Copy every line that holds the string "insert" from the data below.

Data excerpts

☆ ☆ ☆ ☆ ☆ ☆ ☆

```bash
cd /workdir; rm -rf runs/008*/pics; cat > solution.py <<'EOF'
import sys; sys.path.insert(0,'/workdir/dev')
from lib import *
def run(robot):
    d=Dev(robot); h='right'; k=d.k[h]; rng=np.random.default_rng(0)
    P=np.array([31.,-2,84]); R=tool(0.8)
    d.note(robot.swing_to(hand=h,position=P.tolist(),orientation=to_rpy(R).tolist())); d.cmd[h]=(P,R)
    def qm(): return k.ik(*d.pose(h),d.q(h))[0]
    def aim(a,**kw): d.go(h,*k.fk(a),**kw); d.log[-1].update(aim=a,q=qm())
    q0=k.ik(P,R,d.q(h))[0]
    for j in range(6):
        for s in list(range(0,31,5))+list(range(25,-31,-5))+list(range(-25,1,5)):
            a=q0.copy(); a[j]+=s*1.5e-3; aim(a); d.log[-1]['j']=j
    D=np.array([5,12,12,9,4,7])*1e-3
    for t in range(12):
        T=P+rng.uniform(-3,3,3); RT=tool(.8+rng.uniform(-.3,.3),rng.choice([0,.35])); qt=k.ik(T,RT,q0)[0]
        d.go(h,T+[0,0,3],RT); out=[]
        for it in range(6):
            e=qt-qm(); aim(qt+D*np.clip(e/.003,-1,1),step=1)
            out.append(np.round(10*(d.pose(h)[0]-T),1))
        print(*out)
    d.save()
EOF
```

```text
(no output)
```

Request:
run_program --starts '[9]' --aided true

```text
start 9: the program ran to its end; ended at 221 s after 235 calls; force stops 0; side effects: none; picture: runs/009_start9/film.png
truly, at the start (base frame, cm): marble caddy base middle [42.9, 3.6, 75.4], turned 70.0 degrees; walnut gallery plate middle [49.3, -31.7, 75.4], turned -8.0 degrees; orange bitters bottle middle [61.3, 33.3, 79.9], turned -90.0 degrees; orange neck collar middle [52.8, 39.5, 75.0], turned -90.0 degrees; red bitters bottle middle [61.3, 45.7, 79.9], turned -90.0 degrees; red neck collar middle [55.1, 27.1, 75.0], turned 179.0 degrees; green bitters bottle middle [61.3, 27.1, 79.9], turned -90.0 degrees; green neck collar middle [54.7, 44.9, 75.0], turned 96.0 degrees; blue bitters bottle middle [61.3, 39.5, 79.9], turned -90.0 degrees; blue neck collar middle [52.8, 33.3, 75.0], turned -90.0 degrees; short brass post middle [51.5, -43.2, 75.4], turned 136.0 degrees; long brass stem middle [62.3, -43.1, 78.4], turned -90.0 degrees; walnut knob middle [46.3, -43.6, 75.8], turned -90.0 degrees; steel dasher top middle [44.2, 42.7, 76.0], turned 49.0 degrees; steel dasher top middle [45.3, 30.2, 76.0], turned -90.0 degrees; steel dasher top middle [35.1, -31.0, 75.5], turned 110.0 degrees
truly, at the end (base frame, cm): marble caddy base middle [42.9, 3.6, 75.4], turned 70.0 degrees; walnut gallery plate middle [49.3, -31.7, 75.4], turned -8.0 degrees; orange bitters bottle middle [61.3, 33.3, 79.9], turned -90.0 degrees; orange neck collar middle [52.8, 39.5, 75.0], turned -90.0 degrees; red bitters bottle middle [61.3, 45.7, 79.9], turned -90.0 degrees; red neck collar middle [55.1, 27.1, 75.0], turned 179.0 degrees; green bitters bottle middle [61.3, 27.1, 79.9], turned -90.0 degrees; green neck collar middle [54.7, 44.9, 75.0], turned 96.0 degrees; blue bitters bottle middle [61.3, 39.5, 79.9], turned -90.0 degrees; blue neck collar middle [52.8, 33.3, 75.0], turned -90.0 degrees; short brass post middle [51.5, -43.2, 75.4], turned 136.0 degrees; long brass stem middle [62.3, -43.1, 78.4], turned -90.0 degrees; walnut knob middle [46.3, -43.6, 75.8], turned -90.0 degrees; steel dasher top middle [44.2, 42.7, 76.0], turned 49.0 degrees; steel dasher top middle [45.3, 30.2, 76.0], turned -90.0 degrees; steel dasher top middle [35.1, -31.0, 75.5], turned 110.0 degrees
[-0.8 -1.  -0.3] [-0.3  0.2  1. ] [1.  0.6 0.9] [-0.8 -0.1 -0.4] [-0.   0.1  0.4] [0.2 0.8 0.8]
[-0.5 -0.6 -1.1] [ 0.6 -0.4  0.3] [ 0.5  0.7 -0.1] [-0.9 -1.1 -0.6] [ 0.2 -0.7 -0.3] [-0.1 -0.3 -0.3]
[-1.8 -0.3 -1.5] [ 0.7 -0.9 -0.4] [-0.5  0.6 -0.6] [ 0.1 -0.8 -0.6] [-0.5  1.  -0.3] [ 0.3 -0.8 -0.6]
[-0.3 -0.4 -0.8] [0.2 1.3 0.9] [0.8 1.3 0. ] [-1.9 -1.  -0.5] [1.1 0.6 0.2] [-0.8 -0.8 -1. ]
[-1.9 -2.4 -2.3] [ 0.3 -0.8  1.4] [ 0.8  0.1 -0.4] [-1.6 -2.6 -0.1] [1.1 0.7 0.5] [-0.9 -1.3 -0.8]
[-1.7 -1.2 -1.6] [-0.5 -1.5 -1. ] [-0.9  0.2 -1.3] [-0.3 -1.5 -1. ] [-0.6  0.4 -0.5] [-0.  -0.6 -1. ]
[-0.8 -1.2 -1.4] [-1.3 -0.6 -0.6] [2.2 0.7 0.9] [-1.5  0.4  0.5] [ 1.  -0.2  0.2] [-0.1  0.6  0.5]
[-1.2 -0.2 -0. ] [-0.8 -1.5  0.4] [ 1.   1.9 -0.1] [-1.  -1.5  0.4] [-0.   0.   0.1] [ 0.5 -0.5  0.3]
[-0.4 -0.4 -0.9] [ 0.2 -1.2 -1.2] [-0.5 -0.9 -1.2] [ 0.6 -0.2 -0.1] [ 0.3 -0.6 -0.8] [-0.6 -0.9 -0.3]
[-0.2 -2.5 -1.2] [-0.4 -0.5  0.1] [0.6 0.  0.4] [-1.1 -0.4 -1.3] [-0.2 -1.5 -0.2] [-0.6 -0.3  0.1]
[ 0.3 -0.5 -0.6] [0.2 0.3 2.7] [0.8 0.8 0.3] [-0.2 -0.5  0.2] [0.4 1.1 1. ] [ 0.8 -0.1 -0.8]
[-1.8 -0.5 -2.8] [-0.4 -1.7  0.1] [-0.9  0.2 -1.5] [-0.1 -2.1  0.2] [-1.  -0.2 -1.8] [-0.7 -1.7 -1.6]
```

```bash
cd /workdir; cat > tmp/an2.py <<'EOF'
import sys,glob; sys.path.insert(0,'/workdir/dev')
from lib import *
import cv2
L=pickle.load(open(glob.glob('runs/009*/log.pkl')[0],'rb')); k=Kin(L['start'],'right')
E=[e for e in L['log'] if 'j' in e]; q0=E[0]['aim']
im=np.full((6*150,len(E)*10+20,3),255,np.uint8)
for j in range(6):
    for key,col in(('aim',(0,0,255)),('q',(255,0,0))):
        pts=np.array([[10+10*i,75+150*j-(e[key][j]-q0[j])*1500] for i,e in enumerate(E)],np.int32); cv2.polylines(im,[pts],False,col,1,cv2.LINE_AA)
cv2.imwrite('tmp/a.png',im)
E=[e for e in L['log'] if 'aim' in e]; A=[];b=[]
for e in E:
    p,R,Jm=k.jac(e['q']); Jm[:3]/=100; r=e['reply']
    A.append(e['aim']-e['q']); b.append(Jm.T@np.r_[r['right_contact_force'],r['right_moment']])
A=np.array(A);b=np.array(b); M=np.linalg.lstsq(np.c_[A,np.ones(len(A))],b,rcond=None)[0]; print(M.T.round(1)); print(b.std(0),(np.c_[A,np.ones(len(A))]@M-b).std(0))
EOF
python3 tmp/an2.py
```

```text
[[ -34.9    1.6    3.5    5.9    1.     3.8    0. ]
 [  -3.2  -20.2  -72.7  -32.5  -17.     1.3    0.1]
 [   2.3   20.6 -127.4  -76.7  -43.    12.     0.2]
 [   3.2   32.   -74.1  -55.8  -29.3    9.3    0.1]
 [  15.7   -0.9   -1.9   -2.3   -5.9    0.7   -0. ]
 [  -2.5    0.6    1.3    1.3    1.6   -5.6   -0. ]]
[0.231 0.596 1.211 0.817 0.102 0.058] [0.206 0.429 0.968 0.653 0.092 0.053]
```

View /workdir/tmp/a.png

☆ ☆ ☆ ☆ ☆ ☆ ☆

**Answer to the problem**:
import sys; sys.path.insert(0,'/workdir/dev')
import sys,glob; sys.path.insert(0,'/workdir/dev')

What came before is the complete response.